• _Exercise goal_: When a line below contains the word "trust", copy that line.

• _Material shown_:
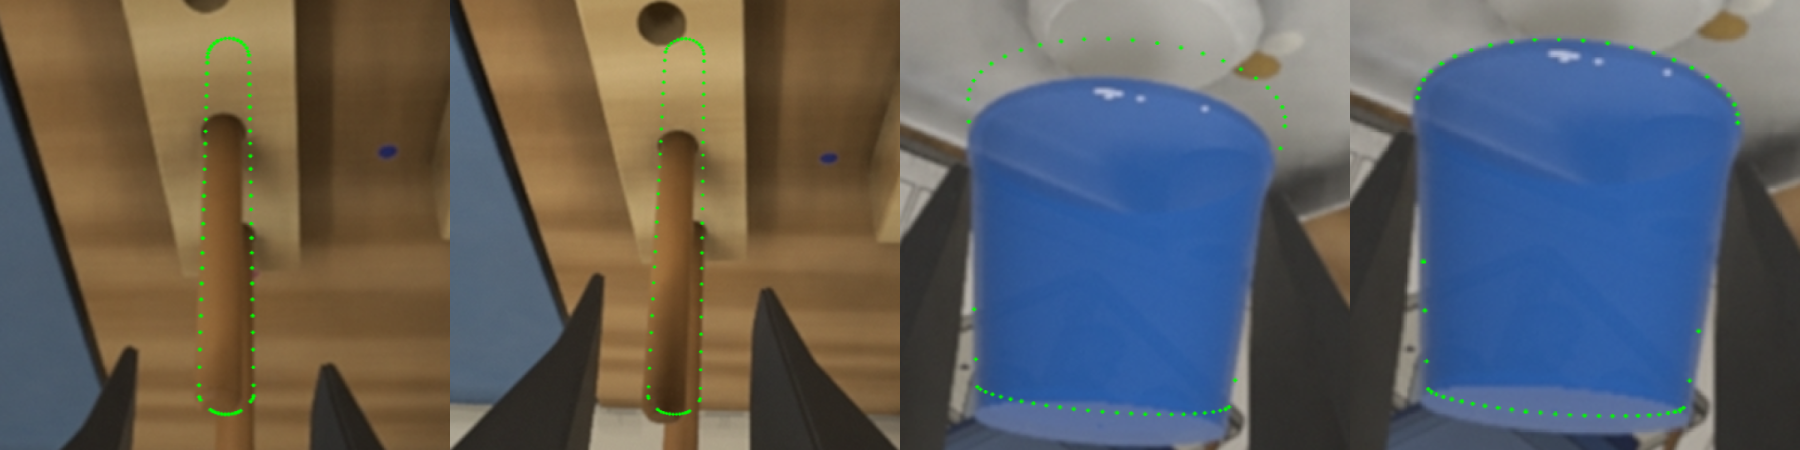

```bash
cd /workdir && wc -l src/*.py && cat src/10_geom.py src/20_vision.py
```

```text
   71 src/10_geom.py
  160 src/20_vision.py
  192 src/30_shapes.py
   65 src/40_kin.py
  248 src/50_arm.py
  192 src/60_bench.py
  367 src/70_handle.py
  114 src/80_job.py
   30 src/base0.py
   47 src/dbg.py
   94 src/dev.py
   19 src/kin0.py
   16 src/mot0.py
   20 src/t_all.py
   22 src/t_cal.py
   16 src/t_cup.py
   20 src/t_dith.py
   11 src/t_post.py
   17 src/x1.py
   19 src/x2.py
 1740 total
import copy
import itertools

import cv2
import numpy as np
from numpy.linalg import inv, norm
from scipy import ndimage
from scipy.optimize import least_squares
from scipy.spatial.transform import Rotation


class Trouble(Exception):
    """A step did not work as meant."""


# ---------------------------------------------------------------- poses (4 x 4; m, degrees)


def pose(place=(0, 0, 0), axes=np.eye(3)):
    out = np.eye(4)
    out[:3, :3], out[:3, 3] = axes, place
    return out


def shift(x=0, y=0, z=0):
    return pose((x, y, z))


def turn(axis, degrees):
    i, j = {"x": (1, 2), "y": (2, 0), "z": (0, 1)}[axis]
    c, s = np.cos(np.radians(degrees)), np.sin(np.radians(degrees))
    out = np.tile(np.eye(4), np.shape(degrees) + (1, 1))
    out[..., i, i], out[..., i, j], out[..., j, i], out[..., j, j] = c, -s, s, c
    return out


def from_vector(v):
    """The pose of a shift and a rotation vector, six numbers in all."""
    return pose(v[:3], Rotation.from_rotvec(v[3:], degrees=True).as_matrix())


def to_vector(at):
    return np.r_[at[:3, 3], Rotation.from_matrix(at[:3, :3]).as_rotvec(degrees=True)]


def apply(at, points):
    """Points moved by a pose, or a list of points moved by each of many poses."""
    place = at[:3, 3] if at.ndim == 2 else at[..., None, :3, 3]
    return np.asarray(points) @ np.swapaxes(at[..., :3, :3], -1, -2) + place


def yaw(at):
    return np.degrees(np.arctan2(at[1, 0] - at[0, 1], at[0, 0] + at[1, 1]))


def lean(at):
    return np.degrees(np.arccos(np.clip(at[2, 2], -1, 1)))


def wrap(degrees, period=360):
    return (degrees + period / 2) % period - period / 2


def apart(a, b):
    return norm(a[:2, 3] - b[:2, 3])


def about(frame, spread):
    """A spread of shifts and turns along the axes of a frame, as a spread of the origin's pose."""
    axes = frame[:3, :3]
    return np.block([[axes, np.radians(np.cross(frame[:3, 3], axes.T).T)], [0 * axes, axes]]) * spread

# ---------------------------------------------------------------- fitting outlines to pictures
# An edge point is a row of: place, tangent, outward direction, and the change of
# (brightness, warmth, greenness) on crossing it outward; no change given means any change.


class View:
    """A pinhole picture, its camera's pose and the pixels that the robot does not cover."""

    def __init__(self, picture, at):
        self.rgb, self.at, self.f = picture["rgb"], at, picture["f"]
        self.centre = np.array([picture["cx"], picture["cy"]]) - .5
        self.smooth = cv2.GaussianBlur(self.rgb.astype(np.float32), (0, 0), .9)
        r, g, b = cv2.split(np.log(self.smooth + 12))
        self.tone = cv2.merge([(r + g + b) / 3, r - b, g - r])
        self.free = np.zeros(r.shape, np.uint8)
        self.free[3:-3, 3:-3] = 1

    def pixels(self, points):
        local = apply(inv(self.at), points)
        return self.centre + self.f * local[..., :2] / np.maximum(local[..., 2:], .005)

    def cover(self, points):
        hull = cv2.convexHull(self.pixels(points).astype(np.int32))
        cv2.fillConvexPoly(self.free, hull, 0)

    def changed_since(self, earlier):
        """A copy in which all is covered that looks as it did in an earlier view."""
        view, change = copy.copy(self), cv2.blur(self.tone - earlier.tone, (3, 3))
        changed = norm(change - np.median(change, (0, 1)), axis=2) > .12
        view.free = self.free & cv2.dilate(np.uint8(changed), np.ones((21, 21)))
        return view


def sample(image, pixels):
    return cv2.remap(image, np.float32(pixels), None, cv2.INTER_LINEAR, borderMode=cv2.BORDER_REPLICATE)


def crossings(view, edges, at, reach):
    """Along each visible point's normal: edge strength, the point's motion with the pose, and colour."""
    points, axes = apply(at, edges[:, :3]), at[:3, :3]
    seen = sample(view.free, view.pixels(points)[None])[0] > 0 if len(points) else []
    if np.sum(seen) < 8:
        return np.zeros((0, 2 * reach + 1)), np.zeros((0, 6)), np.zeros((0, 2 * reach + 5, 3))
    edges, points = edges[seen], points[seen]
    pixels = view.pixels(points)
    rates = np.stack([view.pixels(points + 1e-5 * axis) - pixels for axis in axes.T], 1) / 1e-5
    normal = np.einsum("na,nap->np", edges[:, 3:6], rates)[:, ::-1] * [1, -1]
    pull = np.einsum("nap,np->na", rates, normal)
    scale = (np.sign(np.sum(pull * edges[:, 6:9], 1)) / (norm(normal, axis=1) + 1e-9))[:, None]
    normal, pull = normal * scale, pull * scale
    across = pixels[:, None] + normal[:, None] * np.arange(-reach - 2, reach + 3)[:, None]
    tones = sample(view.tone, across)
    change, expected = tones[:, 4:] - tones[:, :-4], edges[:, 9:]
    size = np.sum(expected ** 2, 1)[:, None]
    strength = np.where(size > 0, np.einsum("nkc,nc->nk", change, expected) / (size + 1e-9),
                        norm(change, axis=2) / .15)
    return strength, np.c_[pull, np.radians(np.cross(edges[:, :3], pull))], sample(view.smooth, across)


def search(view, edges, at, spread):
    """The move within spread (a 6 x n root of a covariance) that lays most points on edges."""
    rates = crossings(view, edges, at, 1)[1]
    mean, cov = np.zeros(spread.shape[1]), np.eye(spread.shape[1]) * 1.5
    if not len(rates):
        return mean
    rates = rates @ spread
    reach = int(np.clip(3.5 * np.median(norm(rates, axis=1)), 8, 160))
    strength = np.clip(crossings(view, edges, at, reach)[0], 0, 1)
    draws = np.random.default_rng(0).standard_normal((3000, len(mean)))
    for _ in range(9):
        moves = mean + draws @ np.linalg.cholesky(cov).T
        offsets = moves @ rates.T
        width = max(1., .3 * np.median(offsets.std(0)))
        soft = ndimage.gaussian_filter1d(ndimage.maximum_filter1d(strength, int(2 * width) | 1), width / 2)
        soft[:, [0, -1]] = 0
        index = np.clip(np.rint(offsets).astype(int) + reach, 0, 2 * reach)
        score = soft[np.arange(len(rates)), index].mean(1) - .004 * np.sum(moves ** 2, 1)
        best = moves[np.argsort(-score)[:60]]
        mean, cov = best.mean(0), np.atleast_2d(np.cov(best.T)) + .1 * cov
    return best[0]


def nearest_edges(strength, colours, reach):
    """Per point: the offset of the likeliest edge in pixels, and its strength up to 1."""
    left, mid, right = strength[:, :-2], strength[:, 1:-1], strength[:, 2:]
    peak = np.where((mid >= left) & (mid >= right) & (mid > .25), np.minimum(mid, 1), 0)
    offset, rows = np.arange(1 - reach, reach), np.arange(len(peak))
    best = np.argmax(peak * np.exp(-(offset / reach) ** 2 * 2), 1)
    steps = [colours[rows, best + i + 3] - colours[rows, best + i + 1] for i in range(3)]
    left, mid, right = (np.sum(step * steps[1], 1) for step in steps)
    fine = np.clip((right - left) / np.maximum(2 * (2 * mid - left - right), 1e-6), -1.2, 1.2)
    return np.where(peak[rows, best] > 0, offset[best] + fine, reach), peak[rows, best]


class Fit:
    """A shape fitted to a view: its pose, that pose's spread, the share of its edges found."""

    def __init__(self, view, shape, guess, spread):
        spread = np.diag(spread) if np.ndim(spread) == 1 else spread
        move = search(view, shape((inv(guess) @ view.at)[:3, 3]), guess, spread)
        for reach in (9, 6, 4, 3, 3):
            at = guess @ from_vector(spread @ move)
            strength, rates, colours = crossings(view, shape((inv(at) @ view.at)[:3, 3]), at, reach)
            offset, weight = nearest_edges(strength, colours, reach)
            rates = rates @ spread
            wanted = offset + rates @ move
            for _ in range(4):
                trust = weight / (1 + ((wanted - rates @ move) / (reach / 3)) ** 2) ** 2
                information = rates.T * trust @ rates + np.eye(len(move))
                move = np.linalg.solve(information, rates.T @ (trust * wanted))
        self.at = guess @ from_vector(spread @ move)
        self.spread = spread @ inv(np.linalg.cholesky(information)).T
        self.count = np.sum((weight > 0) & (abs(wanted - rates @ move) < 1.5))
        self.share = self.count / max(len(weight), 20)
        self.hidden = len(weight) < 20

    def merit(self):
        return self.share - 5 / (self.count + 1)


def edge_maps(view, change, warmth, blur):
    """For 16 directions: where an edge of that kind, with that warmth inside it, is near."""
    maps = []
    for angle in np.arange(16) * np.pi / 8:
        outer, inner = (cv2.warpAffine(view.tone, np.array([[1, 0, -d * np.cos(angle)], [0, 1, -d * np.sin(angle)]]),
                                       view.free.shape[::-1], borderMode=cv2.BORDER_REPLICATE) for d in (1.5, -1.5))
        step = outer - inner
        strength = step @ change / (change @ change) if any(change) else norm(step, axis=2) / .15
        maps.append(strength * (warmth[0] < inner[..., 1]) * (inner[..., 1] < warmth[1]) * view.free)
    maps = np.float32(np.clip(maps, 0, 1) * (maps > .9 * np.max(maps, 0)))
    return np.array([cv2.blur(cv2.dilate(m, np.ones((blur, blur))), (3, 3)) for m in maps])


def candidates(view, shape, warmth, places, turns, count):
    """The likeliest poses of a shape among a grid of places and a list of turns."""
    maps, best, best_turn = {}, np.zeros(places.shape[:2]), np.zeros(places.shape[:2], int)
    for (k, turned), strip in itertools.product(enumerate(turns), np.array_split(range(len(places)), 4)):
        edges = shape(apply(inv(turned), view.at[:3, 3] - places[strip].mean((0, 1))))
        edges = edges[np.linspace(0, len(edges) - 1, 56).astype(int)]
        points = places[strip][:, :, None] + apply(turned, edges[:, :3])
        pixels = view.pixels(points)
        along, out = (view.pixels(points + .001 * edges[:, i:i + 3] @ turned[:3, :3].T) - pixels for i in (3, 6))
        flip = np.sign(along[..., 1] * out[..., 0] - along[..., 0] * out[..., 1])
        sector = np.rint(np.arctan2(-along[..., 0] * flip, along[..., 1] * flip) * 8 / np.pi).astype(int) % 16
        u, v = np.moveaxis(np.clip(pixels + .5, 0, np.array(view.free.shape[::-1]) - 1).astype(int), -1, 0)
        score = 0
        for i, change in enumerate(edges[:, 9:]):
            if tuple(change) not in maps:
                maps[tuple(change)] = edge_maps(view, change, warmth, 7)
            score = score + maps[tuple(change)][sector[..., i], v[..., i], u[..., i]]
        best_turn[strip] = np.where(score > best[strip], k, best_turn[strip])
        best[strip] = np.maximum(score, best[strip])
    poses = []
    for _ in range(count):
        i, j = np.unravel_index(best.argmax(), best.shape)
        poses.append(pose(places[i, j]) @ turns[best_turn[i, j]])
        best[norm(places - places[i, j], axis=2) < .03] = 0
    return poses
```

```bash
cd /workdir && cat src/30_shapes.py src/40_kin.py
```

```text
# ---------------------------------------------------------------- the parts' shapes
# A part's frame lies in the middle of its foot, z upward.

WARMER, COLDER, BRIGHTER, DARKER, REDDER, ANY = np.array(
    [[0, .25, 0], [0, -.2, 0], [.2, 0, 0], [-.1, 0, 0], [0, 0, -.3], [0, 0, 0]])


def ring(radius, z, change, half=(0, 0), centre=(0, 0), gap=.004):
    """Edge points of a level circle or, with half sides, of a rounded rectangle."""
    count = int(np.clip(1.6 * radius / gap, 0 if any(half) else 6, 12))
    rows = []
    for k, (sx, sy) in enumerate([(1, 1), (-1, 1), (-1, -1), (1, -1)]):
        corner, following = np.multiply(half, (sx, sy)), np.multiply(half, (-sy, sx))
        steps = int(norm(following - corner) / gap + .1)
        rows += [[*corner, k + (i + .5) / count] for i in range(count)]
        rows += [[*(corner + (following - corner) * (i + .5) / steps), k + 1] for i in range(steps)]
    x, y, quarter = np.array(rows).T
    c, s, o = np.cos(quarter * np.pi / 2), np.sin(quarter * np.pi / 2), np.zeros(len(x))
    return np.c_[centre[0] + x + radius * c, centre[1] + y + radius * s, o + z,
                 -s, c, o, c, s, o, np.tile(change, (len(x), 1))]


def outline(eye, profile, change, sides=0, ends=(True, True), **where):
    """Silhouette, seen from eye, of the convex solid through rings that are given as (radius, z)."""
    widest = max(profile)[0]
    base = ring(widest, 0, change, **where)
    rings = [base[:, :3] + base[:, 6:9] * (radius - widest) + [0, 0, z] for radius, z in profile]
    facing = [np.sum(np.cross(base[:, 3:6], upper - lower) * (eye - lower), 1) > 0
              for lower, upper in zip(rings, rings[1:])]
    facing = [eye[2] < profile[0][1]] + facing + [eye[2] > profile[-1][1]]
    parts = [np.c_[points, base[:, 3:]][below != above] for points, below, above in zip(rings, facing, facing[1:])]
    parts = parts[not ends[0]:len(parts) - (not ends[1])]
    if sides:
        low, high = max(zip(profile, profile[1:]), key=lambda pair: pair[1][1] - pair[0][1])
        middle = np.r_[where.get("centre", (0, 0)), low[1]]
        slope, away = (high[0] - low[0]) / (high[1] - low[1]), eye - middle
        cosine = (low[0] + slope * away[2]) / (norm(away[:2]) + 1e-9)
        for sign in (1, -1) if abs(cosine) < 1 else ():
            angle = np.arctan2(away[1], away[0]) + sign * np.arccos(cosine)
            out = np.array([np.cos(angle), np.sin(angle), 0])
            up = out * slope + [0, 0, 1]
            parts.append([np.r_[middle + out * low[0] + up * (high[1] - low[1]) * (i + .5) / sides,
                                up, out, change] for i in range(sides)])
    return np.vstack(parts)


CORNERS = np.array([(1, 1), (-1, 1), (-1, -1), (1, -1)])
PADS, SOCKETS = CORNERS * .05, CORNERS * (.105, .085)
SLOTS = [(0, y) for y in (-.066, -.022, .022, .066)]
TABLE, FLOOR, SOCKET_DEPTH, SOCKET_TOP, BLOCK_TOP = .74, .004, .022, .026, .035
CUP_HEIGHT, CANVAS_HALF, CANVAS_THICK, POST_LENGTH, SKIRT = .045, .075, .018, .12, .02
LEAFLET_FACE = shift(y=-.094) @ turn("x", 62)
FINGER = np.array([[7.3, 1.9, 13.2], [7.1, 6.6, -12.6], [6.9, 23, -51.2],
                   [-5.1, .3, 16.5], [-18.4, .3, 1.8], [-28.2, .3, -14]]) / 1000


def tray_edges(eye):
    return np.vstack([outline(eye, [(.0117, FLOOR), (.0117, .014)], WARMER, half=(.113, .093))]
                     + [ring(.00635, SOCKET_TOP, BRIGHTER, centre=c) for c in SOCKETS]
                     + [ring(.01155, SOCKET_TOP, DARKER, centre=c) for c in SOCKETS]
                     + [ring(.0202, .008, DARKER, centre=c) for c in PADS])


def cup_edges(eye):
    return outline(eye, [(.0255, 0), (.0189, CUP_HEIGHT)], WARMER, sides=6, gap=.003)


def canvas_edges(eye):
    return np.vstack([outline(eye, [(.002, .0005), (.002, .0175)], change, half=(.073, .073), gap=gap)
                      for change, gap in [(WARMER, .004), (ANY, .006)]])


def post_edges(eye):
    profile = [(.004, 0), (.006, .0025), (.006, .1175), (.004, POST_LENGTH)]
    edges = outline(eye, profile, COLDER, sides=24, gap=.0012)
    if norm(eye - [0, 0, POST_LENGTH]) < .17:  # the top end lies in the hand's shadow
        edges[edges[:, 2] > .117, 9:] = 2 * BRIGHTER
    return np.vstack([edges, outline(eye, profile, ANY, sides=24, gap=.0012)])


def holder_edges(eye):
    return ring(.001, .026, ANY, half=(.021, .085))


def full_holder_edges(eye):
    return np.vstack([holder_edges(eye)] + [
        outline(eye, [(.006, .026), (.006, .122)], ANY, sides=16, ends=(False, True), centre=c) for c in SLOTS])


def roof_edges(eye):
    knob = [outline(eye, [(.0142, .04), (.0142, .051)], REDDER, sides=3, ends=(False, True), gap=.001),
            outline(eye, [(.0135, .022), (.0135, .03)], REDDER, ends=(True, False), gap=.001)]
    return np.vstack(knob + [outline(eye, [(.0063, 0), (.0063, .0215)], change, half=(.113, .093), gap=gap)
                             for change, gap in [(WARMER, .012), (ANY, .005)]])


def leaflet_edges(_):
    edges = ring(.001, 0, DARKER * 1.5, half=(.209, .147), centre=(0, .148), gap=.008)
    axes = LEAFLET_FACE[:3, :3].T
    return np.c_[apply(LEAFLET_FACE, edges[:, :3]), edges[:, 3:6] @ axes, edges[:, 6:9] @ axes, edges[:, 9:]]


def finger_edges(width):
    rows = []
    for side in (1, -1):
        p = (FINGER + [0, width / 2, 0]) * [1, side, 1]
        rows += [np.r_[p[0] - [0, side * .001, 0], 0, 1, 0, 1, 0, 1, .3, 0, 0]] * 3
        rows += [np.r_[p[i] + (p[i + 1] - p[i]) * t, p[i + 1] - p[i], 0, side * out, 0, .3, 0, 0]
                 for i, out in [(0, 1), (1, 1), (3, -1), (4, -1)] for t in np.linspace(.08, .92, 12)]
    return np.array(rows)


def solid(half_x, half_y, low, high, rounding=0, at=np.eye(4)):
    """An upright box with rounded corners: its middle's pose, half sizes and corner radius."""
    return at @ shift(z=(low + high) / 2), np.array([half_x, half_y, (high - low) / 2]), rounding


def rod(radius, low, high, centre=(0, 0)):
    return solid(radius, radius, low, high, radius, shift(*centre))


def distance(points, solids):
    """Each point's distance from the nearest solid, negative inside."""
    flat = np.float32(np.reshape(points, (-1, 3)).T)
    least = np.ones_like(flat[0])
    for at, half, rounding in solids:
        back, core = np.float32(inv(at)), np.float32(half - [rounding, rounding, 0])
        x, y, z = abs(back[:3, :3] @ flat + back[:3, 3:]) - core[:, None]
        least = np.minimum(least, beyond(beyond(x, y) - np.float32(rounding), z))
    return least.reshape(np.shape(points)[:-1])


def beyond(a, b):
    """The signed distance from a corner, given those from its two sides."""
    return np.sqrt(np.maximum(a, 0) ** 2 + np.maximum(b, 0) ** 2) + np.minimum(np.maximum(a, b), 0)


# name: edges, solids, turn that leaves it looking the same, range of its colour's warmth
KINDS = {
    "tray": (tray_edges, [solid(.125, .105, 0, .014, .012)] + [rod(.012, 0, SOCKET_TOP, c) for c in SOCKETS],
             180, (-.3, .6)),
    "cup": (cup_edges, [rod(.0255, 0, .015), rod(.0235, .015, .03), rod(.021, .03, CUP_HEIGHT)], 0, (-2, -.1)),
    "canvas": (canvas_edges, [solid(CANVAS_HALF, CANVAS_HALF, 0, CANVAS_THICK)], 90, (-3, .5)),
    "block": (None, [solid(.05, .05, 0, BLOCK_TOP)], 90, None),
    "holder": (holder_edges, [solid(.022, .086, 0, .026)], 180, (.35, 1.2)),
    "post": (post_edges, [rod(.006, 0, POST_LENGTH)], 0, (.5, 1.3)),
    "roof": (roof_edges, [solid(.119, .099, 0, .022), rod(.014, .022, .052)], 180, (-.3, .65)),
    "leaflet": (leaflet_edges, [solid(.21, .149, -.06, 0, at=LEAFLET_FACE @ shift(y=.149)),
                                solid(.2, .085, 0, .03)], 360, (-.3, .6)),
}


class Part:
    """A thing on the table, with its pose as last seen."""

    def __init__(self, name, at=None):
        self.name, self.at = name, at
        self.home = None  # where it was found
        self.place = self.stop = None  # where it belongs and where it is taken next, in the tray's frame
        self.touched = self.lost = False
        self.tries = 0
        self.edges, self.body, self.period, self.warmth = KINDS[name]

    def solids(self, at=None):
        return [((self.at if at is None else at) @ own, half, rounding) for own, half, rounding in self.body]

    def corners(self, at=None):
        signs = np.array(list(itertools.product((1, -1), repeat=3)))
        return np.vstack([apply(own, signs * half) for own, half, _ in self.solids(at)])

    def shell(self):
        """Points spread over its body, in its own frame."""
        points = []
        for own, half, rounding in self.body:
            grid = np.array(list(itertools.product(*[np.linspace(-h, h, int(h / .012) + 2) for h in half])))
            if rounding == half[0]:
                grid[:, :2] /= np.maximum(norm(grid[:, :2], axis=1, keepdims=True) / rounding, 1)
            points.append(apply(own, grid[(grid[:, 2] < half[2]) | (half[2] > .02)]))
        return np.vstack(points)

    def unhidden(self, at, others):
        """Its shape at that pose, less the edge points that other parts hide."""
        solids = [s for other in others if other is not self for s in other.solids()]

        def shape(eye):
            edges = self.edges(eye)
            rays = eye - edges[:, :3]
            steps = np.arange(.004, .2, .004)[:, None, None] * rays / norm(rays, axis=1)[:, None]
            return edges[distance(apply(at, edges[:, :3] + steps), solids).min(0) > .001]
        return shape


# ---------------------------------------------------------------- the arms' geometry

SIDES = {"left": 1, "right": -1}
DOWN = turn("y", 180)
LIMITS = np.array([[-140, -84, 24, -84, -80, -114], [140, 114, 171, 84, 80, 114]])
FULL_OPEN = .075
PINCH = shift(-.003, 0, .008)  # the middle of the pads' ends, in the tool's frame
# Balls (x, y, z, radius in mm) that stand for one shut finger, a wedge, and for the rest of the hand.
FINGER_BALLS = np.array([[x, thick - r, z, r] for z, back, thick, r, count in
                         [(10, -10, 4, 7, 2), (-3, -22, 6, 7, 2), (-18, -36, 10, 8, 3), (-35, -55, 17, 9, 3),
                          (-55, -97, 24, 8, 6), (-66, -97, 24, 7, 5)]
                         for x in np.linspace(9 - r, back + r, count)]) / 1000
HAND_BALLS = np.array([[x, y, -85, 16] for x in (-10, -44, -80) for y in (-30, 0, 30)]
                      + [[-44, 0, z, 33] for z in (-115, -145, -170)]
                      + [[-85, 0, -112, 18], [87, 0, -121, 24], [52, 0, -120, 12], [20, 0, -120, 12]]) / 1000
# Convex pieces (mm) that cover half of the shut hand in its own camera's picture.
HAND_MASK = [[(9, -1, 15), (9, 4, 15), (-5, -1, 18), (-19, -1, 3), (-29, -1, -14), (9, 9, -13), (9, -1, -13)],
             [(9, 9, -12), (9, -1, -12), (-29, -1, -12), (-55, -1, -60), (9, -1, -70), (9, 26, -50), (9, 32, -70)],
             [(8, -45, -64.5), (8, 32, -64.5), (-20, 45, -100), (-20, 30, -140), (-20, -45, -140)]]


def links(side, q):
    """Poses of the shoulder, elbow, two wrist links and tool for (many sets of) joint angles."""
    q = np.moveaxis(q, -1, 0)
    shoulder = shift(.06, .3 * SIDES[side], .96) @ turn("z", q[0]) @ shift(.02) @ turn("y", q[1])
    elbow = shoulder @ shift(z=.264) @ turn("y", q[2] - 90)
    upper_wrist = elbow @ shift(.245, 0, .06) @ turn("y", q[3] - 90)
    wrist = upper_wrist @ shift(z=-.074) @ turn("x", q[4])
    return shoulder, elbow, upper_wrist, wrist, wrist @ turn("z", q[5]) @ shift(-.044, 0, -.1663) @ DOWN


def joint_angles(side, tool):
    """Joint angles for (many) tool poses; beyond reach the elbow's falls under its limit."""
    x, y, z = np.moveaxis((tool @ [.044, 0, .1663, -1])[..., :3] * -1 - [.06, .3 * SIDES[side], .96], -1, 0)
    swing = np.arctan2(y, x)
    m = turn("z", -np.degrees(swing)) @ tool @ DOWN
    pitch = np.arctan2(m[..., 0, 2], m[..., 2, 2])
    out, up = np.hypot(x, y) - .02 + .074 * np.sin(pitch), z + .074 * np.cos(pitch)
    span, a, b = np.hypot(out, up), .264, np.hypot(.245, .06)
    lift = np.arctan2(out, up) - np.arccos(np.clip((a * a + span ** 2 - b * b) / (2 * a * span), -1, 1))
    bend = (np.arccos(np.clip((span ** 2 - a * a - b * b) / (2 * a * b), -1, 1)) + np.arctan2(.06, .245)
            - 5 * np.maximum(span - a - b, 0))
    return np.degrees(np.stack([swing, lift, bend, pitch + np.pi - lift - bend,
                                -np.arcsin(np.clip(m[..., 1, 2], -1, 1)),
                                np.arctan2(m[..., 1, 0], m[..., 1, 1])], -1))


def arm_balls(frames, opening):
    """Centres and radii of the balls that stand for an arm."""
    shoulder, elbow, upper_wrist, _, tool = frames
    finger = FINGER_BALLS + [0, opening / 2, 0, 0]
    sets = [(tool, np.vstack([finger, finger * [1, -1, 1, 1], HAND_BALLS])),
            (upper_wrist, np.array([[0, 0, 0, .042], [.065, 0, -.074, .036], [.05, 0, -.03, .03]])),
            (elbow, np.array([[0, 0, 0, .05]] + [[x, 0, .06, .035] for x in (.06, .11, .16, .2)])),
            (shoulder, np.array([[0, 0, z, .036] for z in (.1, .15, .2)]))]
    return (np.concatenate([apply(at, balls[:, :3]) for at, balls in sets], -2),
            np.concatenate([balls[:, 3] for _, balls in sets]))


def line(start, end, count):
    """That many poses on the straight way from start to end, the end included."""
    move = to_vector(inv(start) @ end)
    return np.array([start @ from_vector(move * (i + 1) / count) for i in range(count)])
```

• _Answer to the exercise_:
                trust = weight / (1 + ((wanted - rates @ move) / (reach / 3)) ** 2) ** 2
                information = rates.T * trust @ rates + np.eye(len(move))
                move = np.linalg.solve(information, rates.T @ (trust * wanted))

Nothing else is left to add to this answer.